I’ve seen a number of proposed “Downton Abbey” reading lists for those wanting to know more of the Edwardians and World War I. Mostly they round up the usual suspects in literary fiction, memoir and poetry, which is well and good to a point. Paul Fussell’s The Great War and Modern Memory is one of my favorite books, and yes, you really should read Siegfried Sassoon, Wilfred Owen, Robert Lowell’s Goodbye To All That, Vera Brittain’s elegiac Testament of Youth. Be aware, though, they are more downers than “Downton.”

They are not the books I went in search of to satisfy my craving for sudsy family sagas. I am still getting to know the Crawleys.
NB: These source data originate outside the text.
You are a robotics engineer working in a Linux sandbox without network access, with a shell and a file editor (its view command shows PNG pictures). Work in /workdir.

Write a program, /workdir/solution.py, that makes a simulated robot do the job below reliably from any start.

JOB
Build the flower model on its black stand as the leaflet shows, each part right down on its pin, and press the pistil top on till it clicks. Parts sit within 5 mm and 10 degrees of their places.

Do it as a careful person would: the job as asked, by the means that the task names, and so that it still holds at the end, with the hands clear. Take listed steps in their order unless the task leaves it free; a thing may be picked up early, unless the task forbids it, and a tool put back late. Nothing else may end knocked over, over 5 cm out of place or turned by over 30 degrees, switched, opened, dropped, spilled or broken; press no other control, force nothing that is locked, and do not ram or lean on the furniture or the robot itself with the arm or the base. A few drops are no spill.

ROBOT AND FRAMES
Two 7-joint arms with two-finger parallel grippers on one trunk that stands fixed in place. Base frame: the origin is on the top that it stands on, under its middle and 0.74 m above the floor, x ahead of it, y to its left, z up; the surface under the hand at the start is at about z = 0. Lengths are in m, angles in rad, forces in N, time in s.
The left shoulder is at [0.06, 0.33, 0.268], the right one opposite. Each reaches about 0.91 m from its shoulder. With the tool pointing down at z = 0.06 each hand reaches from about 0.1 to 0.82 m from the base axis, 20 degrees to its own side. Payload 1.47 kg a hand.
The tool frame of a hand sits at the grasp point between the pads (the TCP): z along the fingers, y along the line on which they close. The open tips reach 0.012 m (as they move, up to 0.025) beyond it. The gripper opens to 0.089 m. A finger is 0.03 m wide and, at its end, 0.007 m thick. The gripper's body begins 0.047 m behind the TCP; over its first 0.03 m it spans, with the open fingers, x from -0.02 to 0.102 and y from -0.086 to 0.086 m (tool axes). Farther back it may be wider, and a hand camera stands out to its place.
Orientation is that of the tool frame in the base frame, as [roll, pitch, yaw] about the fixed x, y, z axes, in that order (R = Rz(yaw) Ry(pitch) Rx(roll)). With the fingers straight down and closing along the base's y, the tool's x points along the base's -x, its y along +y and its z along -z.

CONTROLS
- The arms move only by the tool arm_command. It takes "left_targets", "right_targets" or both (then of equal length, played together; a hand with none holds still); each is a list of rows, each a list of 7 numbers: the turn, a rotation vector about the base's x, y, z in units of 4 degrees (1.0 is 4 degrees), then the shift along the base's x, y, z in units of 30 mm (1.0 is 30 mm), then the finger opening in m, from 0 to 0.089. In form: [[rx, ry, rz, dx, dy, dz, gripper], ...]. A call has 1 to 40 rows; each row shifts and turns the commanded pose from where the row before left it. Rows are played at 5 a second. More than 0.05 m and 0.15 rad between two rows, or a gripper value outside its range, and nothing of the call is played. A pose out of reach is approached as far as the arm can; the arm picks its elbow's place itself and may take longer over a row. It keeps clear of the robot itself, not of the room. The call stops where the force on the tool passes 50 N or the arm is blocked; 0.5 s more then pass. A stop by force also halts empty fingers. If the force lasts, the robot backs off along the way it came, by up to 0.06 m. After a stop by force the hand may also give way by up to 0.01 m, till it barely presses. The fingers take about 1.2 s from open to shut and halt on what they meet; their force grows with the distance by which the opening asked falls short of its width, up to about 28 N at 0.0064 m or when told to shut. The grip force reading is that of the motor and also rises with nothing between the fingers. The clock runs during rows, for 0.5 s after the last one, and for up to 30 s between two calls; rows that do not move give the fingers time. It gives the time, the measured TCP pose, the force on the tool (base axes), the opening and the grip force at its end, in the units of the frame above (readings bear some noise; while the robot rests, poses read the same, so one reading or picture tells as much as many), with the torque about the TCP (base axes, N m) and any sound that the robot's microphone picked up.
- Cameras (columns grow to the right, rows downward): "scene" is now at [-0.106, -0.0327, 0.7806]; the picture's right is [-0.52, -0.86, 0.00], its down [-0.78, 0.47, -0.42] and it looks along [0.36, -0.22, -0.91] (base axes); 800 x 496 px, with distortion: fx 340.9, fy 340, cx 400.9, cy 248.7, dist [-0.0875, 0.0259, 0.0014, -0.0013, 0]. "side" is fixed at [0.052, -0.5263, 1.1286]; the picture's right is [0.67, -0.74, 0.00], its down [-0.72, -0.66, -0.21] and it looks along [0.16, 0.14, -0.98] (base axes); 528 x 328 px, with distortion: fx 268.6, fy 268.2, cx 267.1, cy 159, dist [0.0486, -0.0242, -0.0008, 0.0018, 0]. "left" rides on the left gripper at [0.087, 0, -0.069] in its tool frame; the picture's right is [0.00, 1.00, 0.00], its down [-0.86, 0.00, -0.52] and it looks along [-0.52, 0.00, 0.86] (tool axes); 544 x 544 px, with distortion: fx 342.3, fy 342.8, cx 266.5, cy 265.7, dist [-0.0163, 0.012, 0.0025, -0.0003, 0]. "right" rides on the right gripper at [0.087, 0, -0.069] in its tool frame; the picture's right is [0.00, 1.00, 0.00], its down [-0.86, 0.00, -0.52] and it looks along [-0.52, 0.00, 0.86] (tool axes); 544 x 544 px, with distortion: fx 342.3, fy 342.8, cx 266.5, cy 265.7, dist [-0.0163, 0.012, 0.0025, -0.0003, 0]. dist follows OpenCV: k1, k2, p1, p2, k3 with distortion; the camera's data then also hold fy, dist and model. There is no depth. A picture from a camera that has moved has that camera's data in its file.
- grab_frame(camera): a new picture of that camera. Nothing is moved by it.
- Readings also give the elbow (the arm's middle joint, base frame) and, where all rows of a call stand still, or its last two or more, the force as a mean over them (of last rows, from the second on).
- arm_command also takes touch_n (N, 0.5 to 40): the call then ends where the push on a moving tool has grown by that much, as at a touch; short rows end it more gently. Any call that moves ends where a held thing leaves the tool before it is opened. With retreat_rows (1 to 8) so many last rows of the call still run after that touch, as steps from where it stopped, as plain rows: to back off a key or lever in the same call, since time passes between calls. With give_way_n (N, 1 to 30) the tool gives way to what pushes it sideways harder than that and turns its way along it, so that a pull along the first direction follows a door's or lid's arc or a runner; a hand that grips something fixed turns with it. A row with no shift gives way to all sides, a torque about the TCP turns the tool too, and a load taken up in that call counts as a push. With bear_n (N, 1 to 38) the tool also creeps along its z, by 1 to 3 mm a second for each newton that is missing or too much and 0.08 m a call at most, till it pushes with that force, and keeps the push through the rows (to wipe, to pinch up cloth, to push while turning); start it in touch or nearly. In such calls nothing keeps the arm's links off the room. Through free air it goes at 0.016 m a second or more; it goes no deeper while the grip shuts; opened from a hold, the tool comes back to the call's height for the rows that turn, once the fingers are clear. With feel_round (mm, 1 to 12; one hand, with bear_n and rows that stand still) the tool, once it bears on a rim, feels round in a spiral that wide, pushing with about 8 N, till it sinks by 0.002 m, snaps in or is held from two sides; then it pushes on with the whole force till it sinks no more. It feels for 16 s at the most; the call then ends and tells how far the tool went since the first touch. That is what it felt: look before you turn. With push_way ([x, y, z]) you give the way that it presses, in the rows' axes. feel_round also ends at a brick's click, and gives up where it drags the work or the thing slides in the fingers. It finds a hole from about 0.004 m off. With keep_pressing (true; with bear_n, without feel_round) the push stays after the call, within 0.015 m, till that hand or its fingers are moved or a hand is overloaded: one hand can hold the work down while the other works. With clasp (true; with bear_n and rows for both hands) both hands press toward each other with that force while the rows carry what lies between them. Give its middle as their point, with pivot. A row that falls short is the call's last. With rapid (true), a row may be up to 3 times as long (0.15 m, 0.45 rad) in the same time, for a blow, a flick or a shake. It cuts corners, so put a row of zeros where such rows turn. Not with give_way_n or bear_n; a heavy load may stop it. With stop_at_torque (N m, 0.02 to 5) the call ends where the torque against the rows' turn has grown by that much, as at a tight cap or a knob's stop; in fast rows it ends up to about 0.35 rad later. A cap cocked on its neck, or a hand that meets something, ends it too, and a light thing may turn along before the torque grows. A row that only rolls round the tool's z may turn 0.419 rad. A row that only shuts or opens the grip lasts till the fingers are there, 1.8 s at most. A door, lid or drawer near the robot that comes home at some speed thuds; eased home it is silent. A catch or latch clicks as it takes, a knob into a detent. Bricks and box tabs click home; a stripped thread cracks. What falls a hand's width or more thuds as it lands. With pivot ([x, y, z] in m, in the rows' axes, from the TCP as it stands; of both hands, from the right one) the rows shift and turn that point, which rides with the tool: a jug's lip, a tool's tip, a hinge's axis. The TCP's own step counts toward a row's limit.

The Swanns, the Grevilles, the Straffords, the Spragues and the Days are all old friends, and thanks to R.E. Delderfield, Philip Rock, Ursula Zilinksy and Elswyth Thane, I know their family trees better than my own. (They also are handily printed at the novels’ beginnings).

Right now, I’m basking in Zilinsky’s The Long Afternoon, delighting again in the details of life at Altondale Park a century ago: “Draperies and portieres and clutter made unending work, especially when combined with sooty coal fires, but housemaids cost less to keep than a hunting dog, and the rumblings of William Morris, who preached natural wood, light-colored walls, and simplicity, would not reach Yorkshire for some years to come, and when they did, would be ignored.”

After I finish with the changing fortunes of aristocratic Toby, his German cousin Felix, and their friend David, the vicar’s son, I plan to move on to Rock’s The Passing Bells and reacquainting myself with the Grevilles, American cousin Martin and housemaid Ivy Thaxton. Since it’s the first book in a trilogy, I’ll be hard pressed to stop with one book.

And then there are Delderfield’s doorstops in his God is an Englishman trilogy. The Edwardian/ World War I story of Adam Swann’s heirs is the third, Theirs Was the Kingdom. And there are seven volumes in Thane’s Williamsburg series, although The Light Heart, following Phoebe Sprague and Oliver Campion from 1902 to 1917, may well be my favorite.

Unfortunately, many of these books are out-of-print, but you can find copies in libraries and used bookstores. Lucky me has them all, as well as Alison McLeay’s The Summer House, Rumer Godden’s China Court, and Kate Morton’s more recent The House at Riverton.

The many new books I have to read are just going to have to wait. Look for me in an English country house. I hope you’ll stay for tea.